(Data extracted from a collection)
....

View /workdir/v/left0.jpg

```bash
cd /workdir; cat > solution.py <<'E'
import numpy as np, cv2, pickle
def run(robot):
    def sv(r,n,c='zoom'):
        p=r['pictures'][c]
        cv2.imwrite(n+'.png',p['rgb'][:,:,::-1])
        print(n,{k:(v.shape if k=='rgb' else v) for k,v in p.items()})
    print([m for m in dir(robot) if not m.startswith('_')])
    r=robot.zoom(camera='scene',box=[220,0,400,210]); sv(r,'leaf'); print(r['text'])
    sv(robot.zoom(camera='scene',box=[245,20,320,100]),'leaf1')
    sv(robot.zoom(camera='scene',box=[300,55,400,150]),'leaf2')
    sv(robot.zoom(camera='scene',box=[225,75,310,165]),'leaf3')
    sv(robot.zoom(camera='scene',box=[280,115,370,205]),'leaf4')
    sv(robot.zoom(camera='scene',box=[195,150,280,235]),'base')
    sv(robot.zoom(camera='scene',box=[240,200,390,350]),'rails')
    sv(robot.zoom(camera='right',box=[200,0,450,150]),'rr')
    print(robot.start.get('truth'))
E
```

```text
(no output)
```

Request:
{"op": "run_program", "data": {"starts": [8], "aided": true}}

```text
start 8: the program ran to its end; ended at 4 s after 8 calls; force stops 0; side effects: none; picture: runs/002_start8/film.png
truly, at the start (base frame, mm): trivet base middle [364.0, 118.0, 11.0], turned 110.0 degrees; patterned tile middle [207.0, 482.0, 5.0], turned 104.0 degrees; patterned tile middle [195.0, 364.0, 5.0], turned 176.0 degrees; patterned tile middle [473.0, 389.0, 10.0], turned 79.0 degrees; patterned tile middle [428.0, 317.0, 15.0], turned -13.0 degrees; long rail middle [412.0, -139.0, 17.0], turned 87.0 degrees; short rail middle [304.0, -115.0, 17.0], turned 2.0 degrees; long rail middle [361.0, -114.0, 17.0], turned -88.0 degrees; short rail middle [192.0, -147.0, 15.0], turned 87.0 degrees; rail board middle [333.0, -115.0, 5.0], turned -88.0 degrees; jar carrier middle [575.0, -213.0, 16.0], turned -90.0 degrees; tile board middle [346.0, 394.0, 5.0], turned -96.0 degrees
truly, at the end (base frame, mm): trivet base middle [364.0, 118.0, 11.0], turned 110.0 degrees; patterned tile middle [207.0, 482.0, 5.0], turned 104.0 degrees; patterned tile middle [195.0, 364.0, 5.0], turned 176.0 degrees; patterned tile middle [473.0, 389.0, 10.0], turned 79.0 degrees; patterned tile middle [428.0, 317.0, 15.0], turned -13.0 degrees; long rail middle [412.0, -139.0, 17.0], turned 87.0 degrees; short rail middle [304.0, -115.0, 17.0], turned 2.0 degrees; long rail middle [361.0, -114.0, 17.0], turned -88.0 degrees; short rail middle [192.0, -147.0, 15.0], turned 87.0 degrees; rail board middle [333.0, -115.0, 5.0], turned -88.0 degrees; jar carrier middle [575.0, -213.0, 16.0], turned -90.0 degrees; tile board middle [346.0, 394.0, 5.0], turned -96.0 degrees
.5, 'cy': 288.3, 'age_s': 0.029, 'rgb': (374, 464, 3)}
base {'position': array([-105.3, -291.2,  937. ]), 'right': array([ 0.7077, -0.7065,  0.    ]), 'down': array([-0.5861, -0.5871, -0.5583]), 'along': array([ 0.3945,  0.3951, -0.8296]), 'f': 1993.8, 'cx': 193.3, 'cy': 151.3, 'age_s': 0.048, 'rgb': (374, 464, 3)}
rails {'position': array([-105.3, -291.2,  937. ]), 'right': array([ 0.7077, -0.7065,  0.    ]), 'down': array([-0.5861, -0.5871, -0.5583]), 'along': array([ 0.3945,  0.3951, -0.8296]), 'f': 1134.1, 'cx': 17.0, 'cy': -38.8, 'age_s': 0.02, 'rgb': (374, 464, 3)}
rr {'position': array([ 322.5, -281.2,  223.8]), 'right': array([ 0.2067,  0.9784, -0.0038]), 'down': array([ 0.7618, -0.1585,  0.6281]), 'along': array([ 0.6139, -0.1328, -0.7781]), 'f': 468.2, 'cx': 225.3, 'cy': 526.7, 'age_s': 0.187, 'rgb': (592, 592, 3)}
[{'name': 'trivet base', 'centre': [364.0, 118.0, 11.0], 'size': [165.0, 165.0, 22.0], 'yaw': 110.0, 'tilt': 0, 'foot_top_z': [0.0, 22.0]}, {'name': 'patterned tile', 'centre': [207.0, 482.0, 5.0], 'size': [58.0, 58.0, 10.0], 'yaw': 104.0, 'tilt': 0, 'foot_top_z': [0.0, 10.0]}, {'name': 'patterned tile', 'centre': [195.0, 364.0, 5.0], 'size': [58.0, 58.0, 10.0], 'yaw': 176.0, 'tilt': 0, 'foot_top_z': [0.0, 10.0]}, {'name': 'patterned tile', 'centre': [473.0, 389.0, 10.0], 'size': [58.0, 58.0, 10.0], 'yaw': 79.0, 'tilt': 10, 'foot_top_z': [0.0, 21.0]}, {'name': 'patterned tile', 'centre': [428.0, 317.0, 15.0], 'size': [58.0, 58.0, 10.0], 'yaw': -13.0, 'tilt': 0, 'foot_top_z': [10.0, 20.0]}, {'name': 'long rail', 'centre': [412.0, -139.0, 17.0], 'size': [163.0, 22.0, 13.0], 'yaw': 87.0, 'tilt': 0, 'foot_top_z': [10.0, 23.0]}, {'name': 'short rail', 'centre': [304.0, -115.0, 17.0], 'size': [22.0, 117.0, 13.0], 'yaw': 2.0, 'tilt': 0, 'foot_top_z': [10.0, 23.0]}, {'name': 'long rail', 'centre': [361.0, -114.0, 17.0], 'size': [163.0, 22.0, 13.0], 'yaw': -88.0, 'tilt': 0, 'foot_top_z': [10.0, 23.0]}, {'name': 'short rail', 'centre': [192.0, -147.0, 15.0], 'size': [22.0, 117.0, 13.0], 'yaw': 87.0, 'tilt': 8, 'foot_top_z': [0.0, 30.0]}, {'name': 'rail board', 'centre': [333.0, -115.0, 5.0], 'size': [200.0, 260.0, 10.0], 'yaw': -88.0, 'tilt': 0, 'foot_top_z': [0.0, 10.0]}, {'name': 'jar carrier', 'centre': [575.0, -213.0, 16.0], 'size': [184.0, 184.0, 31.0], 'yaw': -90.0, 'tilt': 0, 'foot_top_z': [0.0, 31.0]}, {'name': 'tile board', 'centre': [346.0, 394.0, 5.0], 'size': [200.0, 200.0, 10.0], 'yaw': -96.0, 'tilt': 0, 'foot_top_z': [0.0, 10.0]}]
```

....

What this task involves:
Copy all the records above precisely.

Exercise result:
View /workdir/v/left0.jpg

```bash
cd /workdir; cat > solution.py <<'E'
import numpy as np, cv2, pickle
def run(robot):
    def sv(r,n,c='zoom'):
        p=r['pictures'][c]
        cv2.imwrite(n+'.png',p['rgb'][:,:,::-1])
        print(n,{k:(v.shape if k=='rgb' else v) for k,v in p.items()})
    print([m for m in dir(robot) if not m.startswith('_')])
    r=robot.zoom(camera='scene',box=[220,0,400,210]); sv(r,'leaf'); print(r['text'])
    sv(robot.zoom(camera='scene',box=[245,20,320,100]),'leaf1')
    sv(robot.zoom(camera='scene',box=[300,55,400,150]),'leaf2')
    sv(robot.zoom(camera='scene',box=[225,75,310,165]),'leaf3')
    sv(robot.zoom(camera='scene',box=[280,115,370,205]),'leaf4')
    sv(robot.zoom(camera='scene',box=[195,150,280,235]),'base')
    sv(robot.zoom(camera='scene',box=[240,200,390,350]),'rails')
    sv(robot.zoom(camera='right',box=[200,0,450,150]),'rr')
    print(robot.start.get('truth'))
E
```

```text
(no output)
```

Request:
{"op": "run_program", "data": {"starts": [8], "aided": true}}

```text
start 8: the program ran to its end; ended at 4 s after 8 calls; force stops 0; side effects: none; picture: runs/002_start8/film.png
truly, at the start (base frame, mm): trivet base middle [364.0, 118.0, 11.0], turned 110.0 degrees; patterned tile middle [207.0, 482.0, 5.0], turned 104.0 degrees; patterned tile middle [195.0, 364.0, 5.0], turned 176.0 degrees; patterned tile middle [473.0, 389.0, 10.0], turned 79.0 degrees; patterned tile middle [428.0, 317.0, 15.0], turned -13.0 degrees; long rail middle [412.0, -139.0, 17.0], turned 87.0 degrees; short rail middle [304.0, -115.0, 17.0], turned 2.0 degrees; long rail middle [361.0, -114.0, 17.0], turned -88.0 degrees; short rail middle [192.0, -147.0, 15.0], turned 87.0 degrees; rail board middle [333.0, -115.0, 5.0], turned -88.0 degrees; jar carrier middle [575.0, -213.0, 16.0], turned -90.0 degrees; tile board middle [346.0, 394.0, 5.0], turned -96.0 degrees
truly, at the end (base frame, mm): trivet base middle [364.0, 118.0, 11.0], turned 110.0 degrees; patterned tile middle [207.0, 482.0, 5.0], turned 104.0 degrees; patterned tile middle [195.0, 364.0, 5.0], turned 176.0 degrees; patterned tile middle [473.0, 389.0, 10.0], turned 79.0 degrees; patterned tile middle [428.0, 317.0, 15.0], turned -13.0 degrees; long rail middle [412.0, -139.0, 17.0], turned 87.0 degrees; short rail middle [304.0, -115.0, 17.0], turned 2.0 degrees; long rail middle [361.0, -114.0, 17.0], turned -88.0 degrees; short rail middle [192.0, -147.0, 15.0], turned 87.0 degrees; rail board middle [333.0, -115.0, 5.0], turned -88.0 degrees; jar carrier middle [575.0, -213.0, 16.0], turned -90.0 degrees; tile board middle [346.0, 394.0, 5.0], turned -96.0 degrees
.5, 'cy': 288.3, 'age_s': 0.029, 'rgb': (374, 464, 3)}
base {'position': array([-105.3, -291.2,  937. ]), 'right': array([ 0.7077, -0.7065,  0.    ]), 'down': array([-0.5861, -0.5871, -0.5583]), 'along': array([ 0.3945,  0.3951, -0.8296]), 'f': 1993.8, 'cx': 193.3, 'cy': 151.3, 'age_s': 0.048, 'rgb': (374, 464, 3)}
rails {'position': array([-105.3, -291.2,  937. ]), 'right': array([ 0.7077, -0.7065,  0.    ]), 'down': array([-0.5861, -0.5871, -0.5583]), 'along': array([ 0.3945,  0.3951, -0.8296]), 'f': 1134.1, 'cx': 17.0, 'cy': -38.8, 'age_s': 0.02, 'rgb': (374, 464, 3)}
rr {'position': array([ 322.5, -281.2,  223.8]), 'right': array([ 0.2067,  0.9784, -0.0038]), 'down': array([ 0.7618, -0.1585,  0.6281]), 'along': array([ 0.6139, -0.1328, -0.7781]), 'f': 468.2, 'cx': 225.3, 'cy': 526.7, 'age_s': 0.187, 'rgb': (592, 592, 3)}
[{'name': 'trivet base', 'centre': [364.0, 118.0, 11.0], 'size': [165.0, 165.0, 22.0], 'yaw': 110.0, 'tilt': 0, 'foot_top_z': [0.0, 22.0]}, {'name': 'patterned tile', 'centre': [207.0, 482.0, 5.0], 'size': [58.0, 58.0, 10.0], 'yaw': 104.0, 'tilt': 0, 'foot_top_z': [0.0, 10.0]}, {'name': 'patterned tile', 'centre': [195.0, 364.0, 5.0], 'size': [58.0, 58.0, 10.0], 'yaw': 176.0, 'tilt': 0, 'foot_top_z': [0.0, 10.0]}, {'name': 'patterned tile', 'centre': [473.0, 389.0, 10.0], 'size': [58.0, 58.0, 10.0], 'yaw': 79.0, 'tilt': 10, 'foot_top_z': [0.0, 21.0]}, {'name': 'patterned tile', 'centre': [428.0, 317.0, 15.0], 'size': [58.0, 58.0, 10.0], 'yaw': -13.0, 'tilt': 0, 'foot_top_z': [10.0, 20.0]}, {'name': 'long rail', 'centre': [412.0, -139.0, 17.0], 'size': [163.0, 22.0, 13.0], 'yaw': 87.0, 'tilt': 0, 'foot_top_z': [10.0, 23.0]}, {'name': 'short rail', 'centre': [304.0, -115.0, 17.0], 'size': [22.0, 117.0, 13.0], 'yaw': 2.0, 'tilt': 0, 'foot_top_z': [10.0, 23.0]}, {'name': 'long rail', 'centre': [361.0, -114.0, 17.0], 'size': [163.0, 22.0, 13.0], 'yaw': -88.0, 'tilt': 0, 'foot_top_z': [10.0, 23.0]}, {'name': 'short rail', 'centre': [192.0, -147.0, 15.0], 'size': [22.0, 117.0, 13.0], 'yaw': 87.0, 'tilt': 8, 'foot_top_z': [0.0, 30.0]}, {'name': 'rail board', 'centre': [333.0, -115.0, 5.0], 'size': [200.0, 260.0, 10.0], 'yaw': -88.0, 'tilt': 0, 'foot_top_z': [0.0, 10.0]}, {'name': 'jar carrier', 'centre': [575.0, -213.0, 16.0], 'size': [184.0, 184.0, 31.0], 'yaw': -90.0, 'tilt': 0, 'foot_top_z': [0.0, 31.0]}, {'name': 'tile board', 'centre': [346.0, 394.0, 5.0], 'size': [200.0, 200.0, 10.0], 'yaw': -96.0, 'tilt': 0, 'foot_top_z': [0.0, 10.0]}]
```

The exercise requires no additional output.